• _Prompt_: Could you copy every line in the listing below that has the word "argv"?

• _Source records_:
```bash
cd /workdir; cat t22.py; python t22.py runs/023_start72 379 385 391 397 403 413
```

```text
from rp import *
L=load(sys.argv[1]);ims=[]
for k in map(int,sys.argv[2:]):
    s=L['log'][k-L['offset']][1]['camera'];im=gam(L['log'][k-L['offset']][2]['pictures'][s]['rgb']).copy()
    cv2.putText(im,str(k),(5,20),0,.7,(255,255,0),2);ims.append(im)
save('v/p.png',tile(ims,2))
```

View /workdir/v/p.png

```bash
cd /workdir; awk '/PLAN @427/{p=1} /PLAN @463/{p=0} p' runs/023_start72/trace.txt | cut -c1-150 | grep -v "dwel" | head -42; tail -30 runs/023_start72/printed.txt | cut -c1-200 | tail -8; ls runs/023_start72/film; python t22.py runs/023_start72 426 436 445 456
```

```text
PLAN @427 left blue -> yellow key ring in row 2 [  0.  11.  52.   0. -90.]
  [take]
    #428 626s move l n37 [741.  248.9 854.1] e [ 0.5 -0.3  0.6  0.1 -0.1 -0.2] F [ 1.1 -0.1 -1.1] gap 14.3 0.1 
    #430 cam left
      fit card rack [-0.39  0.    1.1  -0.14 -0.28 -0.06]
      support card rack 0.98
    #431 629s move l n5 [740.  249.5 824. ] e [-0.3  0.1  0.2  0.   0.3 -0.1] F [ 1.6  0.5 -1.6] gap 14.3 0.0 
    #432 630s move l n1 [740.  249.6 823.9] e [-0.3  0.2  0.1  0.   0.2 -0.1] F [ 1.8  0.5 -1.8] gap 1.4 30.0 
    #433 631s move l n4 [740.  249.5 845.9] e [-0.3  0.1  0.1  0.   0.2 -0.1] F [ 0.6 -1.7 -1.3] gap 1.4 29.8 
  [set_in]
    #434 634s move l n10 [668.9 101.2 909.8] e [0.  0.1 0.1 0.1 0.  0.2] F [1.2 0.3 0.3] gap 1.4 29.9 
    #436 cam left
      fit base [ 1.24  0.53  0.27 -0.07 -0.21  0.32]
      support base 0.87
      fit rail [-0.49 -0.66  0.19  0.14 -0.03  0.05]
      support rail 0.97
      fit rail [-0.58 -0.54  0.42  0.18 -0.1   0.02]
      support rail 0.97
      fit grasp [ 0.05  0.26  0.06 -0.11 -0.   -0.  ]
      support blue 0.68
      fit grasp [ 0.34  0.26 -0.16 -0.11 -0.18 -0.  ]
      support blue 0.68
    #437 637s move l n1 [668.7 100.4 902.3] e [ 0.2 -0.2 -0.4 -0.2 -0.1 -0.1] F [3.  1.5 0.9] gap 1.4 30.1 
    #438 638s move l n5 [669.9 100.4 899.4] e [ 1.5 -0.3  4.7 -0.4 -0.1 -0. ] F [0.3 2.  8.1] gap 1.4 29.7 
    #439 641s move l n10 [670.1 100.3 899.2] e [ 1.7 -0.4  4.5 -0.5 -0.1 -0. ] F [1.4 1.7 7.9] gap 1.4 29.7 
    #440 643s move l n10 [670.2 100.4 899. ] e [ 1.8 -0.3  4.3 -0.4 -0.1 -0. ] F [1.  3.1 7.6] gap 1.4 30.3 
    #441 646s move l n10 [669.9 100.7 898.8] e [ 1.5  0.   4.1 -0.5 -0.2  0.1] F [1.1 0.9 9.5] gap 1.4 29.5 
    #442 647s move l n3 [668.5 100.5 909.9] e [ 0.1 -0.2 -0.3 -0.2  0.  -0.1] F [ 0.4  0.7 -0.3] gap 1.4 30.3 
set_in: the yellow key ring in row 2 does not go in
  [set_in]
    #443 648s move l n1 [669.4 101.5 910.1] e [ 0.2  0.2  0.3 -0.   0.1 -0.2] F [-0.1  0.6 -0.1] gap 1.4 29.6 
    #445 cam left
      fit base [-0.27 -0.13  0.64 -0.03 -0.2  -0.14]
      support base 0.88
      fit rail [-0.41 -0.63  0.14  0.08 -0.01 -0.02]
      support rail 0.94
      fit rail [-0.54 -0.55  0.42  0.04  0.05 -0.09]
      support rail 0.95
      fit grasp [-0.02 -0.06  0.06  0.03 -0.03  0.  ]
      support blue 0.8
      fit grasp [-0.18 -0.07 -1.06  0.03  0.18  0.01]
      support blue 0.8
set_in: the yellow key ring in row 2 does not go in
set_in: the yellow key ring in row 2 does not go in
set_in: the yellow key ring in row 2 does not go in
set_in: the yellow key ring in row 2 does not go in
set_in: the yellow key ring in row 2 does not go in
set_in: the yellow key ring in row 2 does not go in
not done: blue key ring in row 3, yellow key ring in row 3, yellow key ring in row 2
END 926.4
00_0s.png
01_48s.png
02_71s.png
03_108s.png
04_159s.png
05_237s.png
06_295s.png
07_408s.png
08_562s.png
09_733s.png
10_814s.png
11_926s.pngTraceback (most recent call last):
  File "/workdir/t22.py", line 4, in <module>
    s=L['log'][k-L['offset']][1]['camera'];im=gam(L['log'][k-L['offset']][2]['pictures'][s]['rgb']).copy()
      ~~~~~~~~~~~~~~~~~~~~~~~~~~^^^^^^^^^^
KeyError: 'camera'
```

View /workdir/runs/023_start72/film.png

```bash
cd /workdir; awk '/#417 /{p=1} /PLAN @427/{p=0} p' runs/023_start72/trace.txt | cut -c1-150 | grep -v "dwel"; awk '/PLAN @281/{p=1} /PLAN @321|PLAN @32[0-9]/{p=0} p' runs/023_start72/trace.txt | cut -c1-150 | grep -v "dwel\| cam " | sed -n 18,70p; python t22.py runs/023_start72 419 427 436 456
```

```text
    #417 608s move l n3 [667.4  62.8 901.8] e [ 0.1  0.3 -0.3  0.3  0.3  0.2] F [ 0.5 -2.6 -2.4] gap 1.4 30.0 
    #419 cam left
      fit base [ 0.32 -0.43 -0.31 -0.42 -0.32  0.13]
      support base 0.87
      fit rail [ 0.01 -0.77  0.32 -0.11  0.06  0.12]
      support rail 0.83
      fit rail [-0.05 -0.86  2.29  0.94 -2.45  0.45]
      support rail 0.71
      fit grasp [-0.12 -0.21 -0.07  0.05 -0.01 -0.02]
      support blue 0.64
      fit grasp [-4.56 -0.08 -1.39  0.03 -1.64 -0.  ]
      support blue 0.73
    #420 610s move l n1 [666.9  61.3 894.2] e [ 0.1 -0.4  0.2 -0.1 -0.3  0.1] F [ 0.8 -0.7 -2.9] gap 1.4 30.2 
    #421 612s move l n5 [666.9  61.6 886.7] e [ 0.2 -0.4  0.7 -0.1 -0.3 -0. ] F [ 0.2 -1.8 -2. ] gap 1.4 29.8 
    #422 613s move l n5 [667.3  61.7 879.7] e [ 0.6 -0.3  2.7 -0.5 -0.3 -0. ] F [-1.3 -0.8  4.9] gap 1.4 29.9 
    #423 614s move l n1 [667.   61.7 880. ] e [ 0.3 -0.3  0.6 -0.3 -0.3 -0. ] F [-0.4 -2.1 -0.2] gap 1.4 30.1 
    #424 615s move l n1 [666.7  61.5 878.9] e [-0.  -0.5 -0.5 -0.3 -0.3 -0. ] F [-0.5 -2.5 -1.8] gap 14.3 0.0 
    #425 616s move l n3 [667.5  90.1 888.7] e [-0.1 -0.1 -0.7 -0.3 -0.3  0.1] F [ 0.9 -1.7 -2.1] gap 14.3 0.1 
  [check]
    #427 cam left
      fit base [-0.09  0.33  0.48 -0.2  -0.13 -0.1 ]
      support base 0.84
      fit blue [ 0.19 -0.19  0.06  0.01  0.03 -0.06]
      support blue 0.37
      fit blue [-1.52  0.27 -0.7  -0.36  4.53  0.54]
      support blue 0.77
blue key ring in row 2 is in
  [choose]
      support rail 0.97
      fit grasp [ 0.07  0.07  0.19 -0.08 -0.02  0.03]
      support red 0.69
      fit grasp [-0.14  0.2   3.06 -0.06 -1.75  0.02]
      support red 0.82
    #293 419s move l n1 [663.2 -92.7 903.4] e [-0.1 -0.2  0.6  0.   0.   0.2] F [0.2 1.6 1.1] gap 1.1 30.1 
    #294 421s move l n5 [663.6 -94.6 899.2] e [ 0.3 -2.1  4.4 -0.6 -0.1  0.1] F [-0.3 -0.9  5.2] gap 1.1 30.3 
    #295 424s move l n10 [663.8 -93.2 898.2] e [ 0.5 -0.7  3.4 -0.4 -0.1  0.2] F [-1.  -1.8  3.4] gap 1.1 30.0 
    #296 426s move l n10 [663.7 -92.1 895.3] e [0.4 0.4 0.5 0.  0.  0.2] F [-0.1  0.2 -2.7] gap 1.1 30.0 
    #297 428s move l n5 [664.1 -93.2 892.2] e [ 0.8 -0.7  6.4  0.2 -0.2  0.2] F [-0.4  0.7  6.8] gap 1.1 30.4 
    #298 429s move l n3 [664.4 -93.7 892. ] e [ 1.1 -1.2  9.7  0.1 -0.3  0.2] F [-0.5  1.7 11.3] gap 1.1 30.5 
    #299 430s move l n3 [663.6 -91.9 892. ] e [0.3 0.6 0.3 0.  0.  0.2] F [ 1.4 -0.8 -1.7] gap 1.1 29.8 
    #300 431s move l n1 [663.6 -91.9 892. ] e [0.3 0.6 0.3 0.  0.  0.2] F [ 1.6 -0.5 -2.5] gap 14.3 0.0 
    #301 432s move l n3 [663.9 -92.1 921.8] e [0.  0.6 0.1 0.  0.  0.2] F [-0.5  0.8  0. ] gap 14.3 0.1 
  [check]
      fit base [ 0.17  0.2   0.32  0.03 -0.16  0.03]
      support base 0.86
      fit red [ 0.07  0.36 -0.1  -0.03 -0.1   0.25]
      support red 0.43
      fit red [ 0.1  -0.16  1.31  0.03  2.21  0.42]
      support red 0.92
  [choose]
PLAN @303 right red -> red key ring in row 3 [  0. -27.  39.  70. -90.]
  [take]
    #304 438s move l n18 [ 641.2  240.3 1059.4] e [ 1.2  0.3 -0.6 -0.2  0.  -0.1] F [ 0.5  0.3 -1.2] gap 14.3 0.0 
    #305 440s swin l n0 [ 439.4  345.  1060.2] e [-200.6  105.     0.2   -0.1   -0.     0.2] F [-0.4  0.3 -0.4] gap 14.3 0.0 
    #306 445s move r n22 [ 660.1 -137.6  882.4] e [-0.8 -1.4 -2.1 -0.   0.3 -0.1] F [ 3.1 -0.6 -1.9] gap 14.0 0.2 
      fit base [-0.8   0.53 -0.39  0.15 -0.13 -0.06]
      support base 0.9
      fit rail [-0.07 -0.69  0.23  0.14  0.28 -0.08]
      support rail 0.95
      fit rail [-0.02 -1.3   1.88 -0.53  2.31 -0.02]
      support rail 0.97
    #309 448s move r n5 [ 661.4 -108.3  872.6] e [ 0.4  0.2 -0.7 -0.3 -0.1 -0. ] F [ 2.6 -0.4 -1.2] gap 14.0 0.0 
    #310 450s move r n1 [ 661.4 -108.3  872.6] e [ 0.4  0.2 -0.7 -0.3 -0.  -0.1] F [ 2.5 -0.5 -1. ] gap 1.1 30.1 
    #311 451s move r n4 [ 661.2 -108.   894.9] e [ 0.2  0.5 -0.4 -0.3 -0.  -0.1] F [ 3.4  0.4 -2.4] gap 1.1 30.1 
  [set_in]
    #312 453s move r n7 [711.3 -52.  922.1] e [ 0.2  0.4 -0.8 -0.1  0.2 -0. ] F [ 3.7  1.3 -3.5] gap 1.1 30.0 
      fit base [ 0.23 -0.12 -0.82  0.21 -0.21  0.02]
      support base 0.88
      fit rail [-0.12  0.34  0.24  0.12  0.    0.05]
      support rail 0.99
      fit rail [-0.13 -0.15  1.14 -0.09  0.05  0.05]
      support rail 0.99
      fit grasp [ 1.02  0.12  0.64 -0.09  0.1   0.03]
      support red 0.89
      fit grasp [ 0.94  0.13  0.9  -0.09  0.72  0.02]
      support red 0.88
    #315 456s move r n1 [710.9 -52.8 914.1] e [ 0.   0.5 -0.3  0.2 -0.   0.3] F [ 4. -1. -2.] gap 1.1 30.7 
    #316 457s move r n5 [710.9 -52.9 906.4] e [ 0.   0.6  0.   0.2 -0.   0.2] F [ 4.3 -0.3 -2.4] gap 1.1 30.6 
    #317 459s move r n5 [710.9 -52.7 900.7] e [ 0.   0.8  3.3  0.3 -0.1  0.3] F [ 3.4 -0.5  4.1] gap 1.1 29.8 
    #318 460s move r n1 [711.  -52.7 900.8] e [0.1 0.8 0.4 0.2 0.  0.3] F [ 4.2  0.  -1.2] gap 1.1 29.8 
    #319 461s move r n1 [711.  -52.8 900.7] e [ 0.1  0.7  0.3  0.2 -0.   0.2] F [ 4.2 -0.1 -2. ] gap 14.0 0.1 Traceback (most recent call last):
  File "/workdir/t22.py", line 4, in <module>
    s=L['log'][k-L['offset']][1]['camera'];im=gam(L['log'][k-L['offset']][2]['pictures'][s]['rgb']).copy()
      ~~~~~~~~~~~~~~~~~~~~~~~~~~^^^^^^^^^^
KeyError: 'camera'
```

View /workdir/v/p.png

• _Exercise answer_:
L=load(sys.argv[1]);ims=[]
for k in map(int,sys.argv[2:]):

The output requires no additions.